A matching design for augmenting a randomized clinical trial with external control

TL;DR

This paper proposes an improved matching design for hybrid randomized controlled trials that combines internal RCT data with external real-world data, ensuring better comparability and data integrity.

Contribution

It introduces a novel matching approach that aligns external control subjects with RCT populations, applicable to multi-arm trials, and allows pre-unblinding matching to enhance data integrity.

Findings

The proposed method achieves better comparability between external controls and RCT participants.

Simulation results demonstrate improved estimator performance and variance estimation.

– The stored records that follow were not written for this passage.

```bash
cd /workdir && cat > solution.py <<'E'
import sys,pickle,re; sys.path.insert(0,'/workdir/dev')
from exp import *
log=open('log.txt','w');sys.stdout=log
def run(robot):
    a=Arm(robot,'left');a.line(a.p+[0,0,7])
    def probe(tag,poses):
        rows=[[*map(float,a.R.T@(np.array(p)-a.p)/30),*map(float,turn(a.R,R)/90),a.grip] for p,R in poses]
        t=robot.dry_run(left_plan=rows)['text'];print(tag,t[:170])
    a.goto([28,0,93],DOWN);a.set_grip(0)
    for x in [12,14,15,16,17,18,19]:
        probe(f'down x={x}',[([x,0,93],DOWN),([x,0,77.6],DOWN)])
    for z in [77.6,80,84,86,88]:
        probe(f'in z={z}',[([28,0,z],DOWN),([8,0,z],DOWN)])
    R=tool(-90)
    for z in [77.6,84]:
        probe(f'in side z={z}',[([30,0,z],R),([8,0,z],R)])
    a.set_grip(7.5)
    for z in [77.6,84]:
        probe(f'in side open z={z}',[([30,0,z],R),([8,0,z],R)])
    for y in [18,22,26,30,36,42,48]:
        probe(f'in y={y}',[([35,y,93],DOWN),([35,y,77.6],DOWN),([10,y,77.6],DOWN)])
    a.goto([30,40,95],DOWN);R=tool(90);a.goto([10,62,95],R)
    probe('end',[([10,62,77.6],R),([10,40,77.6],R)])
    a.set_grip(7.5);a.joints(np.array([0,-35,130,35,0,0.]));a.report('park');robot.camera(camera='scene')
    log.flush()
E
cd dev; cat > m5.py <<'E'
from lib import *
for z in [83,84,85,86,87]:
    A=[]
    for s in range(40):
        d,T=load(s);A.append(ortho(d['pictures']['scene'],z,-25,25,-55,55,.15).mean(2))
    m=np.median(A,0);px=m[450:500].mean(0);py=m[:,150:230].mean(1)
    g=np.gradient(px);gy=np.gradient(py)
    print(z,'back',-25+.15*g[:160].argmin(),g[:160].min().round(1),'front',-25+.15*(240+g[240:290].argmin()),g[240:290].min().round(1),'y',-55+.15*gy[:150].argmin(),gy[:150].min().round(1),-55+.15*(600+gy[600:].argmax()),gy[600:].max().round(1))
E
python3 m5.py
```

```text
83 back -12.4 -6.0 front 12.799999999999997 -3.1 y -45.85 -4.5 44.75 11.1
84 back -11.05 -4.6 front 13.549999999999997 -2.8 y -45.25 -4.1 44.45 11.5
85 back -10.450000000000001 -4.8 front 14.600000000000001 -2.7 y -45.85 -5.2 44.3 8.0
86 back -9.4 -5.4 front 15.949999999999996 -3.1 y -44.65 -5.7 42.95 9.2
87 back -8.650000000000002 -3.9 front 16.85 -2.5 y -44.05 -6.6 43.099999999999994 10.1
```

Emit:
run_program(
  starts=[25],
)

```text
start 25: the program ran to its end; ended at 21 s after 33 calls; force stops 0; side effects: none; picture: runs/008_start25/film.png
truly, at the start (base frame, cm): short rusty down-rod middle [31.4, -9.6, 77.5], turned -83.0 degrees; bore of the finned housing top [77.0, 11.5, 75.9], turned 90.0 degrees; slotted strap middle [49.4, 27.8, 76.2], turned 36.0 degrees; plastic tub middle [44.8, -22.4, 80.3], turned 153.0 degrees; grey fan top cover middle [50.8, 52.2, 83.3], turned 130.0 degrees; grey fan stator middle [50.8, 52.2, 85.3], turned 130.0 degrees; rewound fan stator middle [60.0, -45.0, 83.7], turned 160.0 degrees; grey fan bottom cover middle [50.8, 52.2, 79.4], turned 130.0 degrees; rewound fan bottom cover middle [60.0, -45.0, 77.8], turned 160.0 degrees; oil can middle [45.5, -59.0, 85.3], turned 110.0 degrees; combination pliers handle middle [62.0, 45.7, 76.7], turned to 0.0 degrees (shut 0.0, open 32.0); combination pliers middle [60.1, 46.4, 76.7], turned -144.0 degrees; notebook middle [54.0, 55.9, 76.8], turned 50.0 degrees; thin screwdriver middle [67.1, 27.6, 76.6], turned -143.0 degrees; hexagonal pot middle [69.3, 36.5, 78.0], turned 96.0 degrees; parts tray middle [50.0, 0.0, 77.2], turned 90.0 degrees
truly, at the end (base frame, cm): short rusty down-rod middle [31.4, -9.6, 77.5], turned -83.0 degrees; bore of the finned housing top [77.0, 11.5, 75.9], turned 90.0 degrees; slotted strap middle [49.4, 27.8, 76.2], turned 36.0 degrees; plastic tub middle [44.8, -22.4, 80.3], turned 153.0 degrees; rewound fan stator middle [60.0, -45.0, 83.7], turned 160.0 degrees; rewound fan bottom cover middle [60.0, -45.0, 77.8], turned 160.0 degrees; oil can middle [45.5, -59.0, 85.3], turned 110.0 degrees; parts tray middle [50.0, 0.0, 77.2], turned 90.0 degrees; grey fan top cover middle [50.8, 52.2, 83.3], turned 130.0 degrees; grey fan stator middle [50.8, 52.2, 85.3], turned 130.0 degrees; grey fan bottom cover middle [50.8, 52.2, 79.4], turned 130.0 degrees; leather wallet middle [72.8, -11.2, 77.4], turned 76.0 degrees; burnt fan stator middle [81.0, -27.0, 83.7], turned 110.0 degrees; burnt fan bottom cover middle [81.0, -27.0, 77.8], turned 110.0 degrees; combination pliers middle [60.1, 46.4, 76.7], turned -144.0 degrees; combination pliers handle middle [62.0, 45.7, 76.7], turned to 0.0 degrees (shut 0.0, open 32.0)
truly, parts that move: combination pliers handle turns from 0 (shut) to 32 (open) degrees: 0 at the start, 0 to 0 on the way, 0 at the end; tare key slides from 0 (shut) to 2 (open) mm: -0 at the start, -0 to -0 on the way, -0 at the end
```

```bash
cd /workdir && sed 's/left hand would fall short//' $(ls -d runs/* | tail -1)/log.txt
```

The approach maintains data integrity by enabling pre-unblinding matching.

Abstract

The use of information from real world to assess the effectiveness of medical products is becoming increasingly popular and more acceptable by regulatory agencies. According to a strategic real-world evidence framework published by U.S. Food and Drug Administration, a hybrid randomized controlled trial that augments internal control arm with real-world data is a pragmatic approach worth more attention. In this paper, we aim to improve on existing matching designs for such a hybrid randomized controlled trial. In particular, we propose to match the entire concurrent randomized clinical trial (RCT) such that (1) the matched external control subjects used to augment the internal control arm are as comparable as possible to the RCT population, (2) every active treatment arm in an RCT with multiple treatments is compared with the same control group, and (3) matching can be conducted and the matched set locked before treatment unblinding to better maintain the data integrity. Besides a weighted estimator, we also introduce a bootstrap method to obtain its variance estimation. The finite sample performance of the proposed method is evaluated by simulations based on data from a real clinical trial.